-
Wrought Iron Pendant for Electric Lighting
Skidmore, Francis Alexander - Enlarge image
Wrought Iron Pendant for Electric Lighting
- Object:
Design
- Place of origin:
Meriden, England (made)
- Date:
1789-1881 (made)
- Artist/Maker:
Skidmore, Francis Alexander (the younger), born 1817 - died 1896 (possibly, designer)

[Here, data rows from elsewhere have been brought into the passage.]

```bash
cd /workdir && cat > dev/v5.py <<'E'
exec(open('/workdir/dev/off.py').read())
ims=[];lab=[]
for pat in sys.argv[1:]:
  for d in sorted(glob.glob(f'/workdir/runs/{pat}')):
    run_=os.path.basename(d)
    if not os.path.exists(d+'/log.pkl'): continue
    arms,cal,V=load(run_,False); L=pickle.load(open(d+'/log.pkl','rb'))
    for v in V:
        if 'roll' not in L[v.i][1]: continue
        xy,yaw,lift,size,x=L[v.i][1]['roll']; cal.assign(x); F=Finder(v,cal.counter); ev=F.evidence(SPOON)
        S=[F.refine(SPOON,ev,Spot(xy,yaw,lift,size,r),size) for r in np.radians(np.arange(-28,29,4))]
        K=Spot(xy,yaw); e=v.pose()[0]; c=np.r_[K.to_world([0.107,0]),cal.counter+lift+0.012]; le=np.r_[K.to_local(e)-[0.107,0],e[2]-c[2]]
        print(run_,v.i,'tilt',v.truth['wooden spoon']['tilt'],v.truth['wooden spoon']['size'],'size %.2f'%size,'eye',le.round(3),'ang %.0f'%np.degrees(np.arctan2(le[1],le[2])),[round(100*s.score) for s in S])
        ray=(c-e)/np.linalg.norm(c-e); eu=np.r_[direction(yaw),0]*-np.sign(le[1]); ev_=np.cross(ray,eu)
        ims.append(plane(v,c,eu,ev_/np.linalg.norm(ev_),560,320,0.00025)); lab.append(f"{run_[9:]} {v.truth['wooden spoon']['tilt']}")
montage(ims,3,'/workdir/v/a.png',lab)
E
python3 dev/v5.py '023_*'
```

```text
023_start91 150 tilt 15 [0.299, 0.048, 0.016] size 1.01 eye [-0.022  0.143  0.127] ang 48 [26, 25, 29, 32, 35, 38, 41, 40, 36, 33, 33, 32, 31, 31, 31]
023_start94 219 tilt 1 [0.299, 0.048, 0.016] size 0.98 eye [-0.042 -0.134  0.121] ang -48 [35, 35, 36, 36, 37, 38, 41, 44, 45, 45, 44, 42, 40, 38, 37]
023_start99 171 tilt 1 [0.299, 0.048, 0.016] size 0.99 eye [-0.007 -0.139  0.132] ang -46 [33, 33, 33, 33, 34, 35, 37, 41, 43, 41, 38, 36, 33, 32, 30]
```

- Materials and Techniques:
Pencil and watercolour on paper
- Credit Line:
Purchased with the assistance of the Friends of the National Libraries
- Museum number:
E.382-2006
- Gallery location:
Prints & Drawings Study Room, level C, case MB2E, shelf SH63, box M80
Design for a pendant electric light fitting in the form of a chandelier with three tear-shaped bulbs. This design is a highly finished presentation drawing to be shown to the client. The design, made in 1879-1881, was for the firm of Francis Skidmore (1817-1896) which by this date had moved to Meriden, a village outside Coventry. By this date, Skidmore, who was a leading Victorian metalworker, employed designers to work for him. Now little known, Skidmore was once famous as the maker of the Albert Memorial (1863-1876) and the Hereford Screen (which was exhibited in London at the International Exhibition of 1862). Sir George Gilbert Scott (1811-1878) designed both the memorial and the screen and employed Skidmore to execute them. Skidmore also produced light fittings, of which this design is one, drawn soon after Thomas Edision, American inventor, produced the first practical light bulb in 1879.